Even in the never-ending St. Paul winter, Burke’s world is filled with color. When the sun is out, she bundles up and gets all the vitamin D she can — but she spends most of her time in her studio apartment, a sanctuary brimming with over 40 plants which she laughingly calls a “tropical Minnesota.” Soon she hopes she will share the space with a cat.

Creating pieces in this space, though, is an adjustment Burke is still having trouble accepting. 

“Creating and being in a classroom with like, 12 other students who are all drawing or working on a similar project, is such a different atmosphere than making art by yourself,” she said. “Not only are you physically around other people, but you’re bouncing ideas off of each other and you’re looking at each others’ work, and usually the professor is walking around helping you and talking with you.

“It’s been a lot more independent,” she added. “That has been somewhat difficult, because of self-discipline but also motivation. It’s helpful to see other people and their processes so you don’t get to a place where you’re struggling and you feel like you’re the only one that can’t make what you’re trying to make. I feel like a lot of people have that problem, and when you’re with other people it’s easier to see that everyone’s on the same pathway to their final product.”

Burke’s current plan for her capstone reflects this struggle. She is intending on creating a large-scale drawn portrait which may also include photographs and screen prints that she has made around her apartment — an “amalgamation of different techniques,” she explained, which bring together her three current mediums of choice.

As her four years of college are coming to a close, Burke is finding her motivation to make art for pleasure waning. 

“I’ve been so burnt out on the process that is getting a prompt, churning out a finished piece of art in a week or two, turning it in, getting graded on it, getting another prompt and doing that over and over again,” Burke said. 

Even while physically separated from her community, she has found that other studio art majors in her classes feel the same way. Her drawing professor, Megan Vossler, has acted as a sounding board for Burke and others as the module has progressed.

Burke is combatting Zoom fatigue by taking on smaller, process-oriented tasks for fun, rather than product-oriented work. She is finding joy in sending homemade cards to friends and family and baking desserts for her neighbors.

“Lately, you know, I can paint my nails exquisitely, but give me a canvas and I will not know what to do,” Burke laughed.

Though she is feeling ready to make art exclusively outside of an academic setting, Burke is also unnerved by the lack of constraints after graduation. 

“No one’s giving you a deadline, no one’s pushing you, no one’s grading you,” she explained. “It’s a very different creative process — hopefully less stressful, and hopefully more free-flowing and longer. I was talking to Megan [Vossler] a couple weeks ago about how in classes you have no break time between projects: you turn one in, and you immediately start another one. Whereas in the real world, people will sometimes spend years working on one project, and you take a break for as long as you need to before starting another — you don’t have to three days later.”

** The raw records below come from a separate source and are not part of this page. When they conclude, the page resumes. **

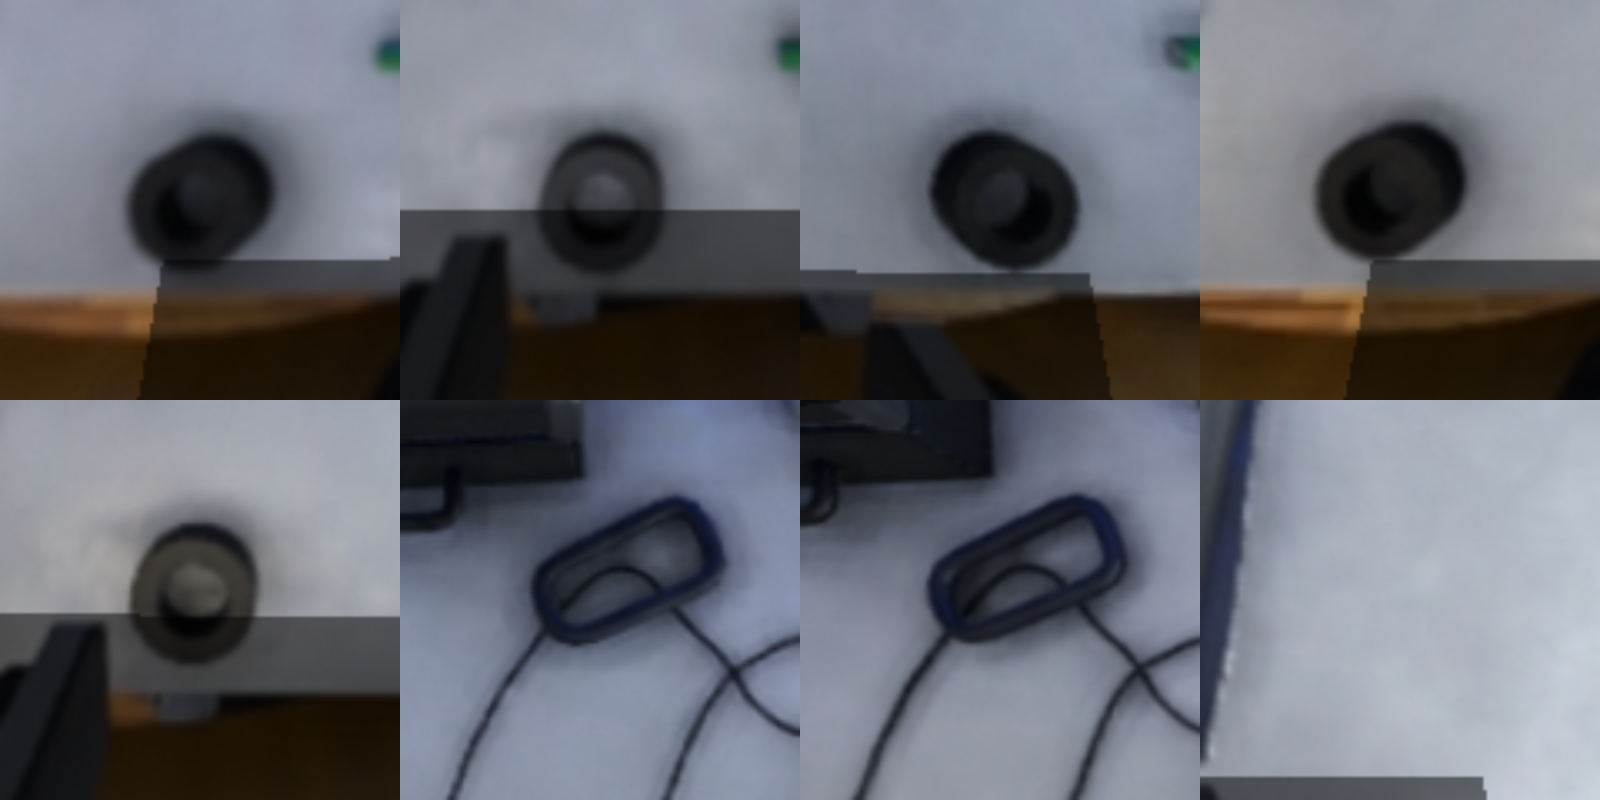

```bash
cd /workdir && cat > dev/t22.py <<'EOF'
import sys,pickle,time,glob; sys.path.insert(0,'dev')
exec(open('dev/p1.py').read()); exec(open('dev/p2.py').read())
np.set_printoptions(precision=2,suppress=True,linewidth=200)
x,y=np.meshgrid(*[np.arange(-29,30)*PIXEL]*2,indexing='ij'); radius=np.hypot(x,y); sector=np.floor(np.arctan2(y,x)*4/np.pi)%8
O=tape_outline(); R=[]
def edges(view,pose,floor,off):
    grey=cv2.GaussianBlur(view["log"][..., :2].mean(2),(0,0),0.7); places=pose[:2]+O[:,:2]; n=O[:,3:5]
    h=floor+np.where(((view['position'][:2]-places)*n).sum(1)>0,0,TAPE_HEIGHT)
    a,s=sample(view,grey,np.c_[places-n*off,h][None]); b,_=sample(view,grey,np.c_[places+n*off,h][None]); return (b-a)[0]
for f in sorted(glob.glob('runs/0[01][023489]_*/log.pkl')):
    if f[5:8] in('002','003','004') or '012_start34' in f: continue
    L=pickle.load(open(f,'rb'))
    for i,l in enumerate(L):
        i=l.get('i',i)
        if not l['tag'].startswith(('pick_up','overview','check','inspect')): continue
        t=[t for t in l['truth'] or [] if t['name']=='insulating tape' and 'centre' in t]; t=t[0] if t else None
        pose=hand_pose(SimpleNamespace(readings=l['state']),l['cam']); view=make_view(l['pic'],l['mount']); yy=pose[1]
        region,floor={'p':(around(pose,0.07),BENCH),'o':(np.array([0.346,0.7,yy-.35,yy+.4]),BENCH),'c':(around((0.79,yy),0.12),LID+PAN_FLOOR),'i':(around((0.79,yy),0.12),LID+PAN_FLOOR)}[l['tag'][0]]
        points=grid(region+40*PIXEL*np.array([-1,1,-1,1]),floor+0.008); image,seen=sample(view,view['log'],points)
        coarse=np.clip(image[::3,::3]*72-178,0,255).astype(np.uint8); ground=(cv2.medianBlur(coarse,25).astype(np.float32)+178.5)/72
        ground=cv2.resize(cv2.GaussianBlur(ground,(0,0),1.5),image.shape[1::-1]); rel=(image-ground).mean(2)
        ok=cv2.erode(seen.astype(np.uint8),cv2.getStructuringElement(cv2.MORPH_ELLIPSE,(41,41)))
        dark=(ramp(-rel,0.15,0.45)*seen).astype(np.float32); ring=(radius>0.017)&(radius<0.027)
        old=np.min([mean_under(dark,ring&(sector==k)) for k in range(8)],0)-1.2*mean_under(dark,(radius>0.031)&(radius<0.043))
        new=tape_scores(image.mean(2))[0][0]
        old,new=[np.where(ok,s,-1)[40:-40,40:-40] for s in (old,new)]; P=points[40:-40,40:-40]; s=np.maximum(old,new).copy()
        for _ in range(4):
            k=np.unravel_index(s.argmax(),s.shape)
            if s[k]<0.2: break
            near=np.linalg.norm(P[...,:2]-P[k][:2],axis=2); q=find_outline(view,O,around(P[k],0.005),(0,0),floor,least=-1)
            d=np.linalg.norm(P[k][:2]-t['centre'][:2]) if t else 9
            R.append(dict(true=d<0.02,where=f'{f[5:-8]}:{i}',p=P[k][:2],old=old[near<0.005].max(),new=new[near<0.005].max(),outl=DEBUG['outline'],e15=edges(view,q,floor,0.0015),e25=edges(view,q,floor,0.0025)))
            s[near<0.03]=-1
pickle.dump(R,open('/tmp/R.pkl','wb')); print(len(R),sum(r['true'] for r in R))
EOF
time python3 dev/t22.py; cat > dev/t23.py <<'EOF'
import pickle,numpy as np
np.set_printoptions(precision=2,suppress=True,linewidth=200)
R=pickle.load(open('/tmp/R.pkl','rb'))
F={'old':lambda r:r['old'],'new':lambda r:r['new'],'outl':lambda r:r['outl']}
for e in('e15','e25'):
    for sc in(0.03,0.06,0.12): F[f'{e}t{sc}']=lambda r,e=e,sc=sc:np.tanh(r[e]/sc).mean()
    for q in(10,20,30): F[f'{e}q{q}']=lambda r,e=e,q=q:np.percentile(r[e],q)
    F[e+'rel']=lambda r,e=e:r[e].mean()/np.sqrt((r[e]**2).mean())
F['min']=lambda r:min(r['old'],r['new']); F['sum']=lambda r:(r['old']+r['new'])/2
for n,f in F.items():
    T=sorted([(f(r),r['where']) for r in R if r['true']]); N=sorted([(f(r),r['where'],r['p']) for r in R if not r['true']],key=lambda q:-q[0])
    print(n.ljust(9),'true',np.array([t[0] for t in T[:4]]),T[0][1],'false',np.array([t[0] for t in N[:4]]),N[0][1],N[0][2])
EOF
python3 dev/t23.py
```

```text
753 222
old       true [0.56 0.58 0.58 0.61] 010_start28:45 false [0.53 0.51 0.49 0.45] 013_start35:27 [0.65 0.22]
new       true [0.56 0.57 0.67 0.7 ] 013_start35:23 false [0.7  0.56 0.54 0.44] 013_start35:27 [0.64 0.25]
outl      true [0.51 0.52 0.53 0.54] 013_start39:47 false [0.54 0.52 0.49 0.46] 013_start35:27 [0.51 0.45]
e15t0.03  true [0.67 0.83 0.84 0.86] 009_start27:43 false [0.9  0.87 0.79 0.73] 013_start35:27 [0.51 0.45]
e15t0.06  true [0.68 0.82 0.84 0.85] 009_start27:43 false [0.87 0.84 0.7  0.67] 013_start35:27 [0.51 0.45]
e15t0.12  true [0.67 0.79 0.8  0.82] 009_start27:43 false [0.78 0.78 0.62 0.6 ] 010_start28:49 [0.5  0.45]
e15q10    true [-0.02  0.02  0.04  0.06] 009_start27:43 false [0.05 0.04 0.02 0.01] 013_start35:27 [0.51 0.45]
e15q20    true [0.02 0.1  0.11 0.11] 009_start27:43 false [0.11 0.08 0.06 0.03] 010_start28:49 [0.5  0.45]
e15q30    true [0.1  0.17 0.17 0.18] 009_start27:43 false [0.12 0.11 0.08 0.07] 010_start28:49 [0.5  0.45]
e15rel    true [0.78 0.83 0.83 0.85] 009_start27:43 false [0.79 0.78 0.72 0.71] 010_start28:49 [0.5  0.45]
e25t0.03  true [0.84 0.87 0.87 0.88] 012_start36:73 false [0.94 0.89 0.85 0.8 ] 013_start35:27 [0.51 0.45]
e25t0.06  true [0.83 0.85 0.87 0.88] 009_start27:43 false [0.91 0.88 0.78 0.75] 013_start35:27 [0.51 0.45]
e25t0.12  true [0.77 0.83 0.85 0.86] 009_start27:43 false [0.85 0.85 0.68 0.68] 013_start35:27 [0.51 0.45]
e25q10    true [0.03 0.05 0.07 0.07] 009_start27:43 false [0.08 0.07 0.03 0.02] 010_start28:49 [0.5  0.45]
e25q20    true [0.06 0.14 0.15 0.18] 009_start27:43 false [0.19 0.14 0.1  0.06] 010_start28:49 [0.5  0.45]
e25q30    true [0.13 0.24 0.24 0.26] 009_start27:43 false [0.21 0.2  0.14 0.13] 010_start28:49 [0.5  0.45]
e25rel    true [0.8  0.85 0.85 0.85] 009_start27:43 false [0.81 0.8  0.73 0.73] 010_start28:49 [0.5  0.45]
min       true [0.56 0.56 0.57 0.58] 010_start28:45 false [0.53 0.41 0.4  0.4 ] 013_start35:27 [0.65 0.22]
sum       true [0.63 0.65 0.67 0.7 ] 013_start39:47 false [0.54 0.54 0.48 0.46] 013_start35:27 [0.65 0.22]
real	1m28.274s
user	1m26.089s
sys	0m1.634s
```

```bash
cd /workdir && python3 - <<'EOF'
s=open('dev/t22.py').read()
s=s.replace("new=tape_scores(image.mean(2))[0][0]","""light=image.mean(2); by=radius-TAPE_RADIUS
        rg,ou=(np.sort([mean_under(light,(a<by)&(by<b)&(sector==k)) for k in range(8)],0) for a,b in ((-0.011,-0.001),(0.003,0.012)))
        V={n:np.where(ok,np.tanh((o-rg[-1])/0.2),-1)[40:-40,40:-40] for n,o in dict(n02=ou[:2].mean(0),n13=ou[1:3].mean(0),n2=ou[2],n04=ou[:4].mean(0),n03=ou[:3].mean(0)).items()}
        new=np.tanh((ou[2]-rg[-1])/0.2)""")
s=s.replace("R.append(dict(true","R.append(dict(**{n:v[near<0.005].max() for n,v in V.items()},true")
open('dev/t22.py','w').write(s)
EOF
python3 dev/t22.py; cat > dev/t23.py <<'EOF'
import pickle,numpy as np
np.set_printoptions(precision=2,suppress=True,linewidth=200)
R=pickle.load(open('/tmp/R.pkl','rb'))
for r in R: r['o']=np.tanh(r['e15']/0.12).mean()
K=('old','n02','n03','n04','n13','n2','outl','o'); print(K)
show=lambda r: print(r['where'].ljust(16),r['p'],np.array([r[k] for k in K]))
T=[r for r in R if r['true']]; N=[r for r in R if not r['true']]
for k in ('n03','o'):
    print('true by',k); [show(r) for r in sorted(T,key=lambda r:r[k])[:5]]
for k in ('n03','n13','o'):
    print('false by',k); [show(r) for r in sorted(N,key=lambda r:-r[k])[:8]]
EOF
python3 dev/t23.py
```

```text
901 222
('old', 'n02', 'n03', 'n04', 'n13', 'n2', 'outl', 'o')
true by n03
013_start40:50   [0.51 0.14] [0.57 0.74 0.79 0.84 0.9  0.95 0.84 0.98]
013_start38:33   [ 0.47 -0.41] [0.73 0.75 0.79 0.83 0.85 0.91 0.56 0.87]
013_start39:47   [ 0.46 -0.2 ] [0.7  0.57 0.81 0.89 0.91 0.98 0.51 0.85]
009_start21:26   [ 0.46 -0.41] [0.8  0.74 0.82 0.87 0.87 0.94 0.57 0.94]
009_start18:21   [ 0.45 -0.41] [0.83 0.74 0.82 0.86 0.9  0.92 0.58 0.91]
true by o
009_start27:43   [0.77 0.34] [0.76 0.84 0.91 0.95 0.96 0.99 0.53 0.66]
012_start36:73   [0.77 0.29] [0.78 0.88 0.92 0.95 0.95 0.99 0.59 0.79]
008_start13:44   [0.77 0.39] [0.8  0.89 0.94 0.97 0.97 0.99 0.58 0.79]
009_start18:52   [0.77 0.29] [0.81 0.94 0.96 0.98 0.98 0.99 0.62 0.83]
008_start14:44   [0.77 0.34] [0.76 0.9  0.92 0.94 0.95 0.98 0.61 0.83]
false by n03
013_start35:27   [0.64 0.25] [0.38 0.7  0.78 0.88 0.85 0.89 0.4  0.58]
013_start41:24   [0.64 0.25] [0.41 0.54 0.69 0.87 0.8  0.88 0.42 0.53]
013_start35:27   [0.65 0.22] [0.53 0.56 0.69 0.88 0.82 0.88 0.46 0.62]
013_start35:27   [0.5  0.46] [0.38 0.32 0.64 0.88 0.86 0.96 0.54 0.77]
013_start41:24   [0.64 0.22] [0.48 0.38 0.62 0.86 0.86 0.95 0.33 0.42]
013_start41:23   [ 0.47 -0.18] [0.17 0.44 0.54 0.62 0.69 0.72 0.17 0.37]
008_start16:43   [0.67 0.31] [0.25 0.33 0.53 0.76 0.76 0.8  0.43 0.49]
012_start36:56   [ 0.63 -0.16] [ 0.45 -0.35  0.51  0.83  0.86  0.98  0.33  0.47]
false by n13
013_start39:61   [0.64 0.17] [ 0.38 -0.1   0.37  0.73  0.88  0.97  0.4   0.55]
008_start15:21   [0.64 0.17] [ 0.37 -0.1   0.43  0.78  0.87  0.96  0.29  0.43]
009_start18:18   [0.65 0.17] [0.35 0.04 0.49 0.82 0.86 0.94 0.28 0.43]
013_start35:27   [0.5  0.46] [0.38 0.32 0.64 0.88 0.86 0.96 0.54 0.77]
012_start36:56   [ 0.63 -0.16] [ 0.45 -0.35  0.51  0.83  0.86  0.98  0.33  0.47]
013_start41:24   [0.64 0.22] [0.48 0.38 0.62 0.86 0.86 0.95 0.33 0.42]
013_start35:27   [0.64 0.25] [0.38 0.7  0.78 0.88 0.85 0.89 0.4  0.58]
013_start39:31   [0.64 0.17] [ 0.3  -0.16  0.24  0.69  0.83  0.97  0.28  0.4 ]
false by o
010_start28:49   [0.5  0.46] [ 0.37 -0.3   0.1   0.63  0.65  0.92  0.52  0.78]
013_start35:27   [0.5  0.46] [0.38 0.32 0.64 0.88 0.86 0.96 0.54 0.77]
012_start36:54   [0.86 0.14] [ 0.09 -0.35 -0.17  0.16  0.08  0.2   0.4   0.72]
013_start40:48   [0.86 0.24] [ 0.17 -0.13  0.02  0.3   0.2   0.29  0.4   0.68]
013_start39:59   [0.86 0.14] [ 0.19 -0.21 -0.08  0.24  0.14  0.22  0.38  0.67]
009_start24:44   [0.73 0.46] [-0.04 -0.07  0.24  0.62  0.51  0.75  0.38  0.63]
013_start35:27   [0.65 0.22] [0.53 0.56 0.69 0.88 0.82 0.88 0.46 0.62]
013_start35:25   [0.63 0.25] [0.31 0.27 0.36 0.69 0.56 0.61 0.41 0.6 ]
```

“I’m nervous, but I’m also excited to have no constraints,” Burke concluded. “It’ll be cool just to see what I end up making when I’m only there to please myself and not my professors or my GPA.”

Burke’s future art practice, in whatever medium it may be, is sure to continue. She will no doubt keep creating things for others, but her main audience, for the first time, will be herself — and, hopefully, a cat.

The senior studio majors’ capstone show will be towards the end of module 4. More details will be available in the coming weeks.